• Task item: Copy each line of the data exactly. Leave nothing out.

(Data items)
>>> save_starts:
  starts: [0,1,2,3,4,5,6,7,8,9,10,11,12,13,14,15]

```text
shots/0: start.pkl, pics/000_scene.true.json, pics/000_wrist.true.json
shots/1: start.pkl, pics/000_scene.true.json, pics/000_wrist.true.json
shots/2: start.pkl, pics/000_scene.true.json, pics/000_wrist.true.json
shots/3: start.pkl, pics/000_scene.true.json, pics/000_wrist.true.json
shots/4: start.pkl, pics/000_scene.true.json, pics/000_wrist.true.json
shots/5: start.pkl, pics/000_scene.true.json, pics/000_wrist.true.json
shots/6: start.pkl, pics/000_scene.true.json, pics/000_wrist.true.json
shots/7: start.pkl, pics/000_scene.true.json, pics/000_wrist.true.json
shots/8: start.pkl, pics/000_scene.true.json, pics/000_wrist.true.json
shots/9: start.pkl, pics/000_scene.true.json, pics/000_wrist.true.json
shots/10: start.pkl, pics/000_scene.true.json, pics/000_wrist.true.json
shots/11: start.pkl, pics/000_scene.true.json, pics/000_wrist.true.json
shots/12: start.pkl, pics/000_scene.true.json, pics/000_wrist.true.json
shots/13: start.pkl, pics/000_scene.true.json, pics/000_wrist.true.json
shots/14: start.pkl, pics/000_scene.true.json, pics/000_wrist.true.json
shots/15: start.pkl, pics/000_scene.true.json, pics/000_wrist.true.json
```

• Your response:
>>> save_starts:
  starts: [0,1,2,3,4,5,6,7,8,9,10,11,12,13,14,15]

```text
shots/0: start.pkl, pics/000_scene.true.json, pics/000_wrist.true.json
shots/1: start.pkl, pics/000_scene.true.json, pics/000_wrist.true.json
shots/2: start.pkl, pics/000_scene.true.json, pics/000_wrist.true.json
shots/3: start.pkl, pics/000_scene.true.json, pics/000_wrist.true.json
shots/4: start.pkl, pics/000_scene.true.json, pics/000_wrist.true.json
shots/5: start.pkl, pics/000_scene.true.json, pics/000_wrist.true.json
shots/6: start.pkl, pics/000_scene.true.json, pics/000_wrist.true.json
shots/7: start.pkl, pics/000_scene.true.json, pics/000_wrist.true.json
shots/8: start.pkl, pics/000_scene.true.json, pics/000_wrist.true.json
shots/9: start.pkl, pics/000_scene.true.json, pics/000_wrist.true.json
shots/10: start.pkl, pics/000_scene.true.json, pics/000_wrist.true.json
shots/11: start.pkl, pics/000_scene.true.json, pics/000_wrist.true.json
shots/12: start.pkl, pics/000_scene.true.json, pics/000_wrist.true.json
shots/13: start.pkl, pics/000_scene.true.json, pics/000_wrist.true.json
shots/14: start.pkl, pics/000_scene.true.json, pics/000_wrist.true.json
shots/15: start.pkl, pics/000_scene.true.json, pics/000_wrist.true.json
```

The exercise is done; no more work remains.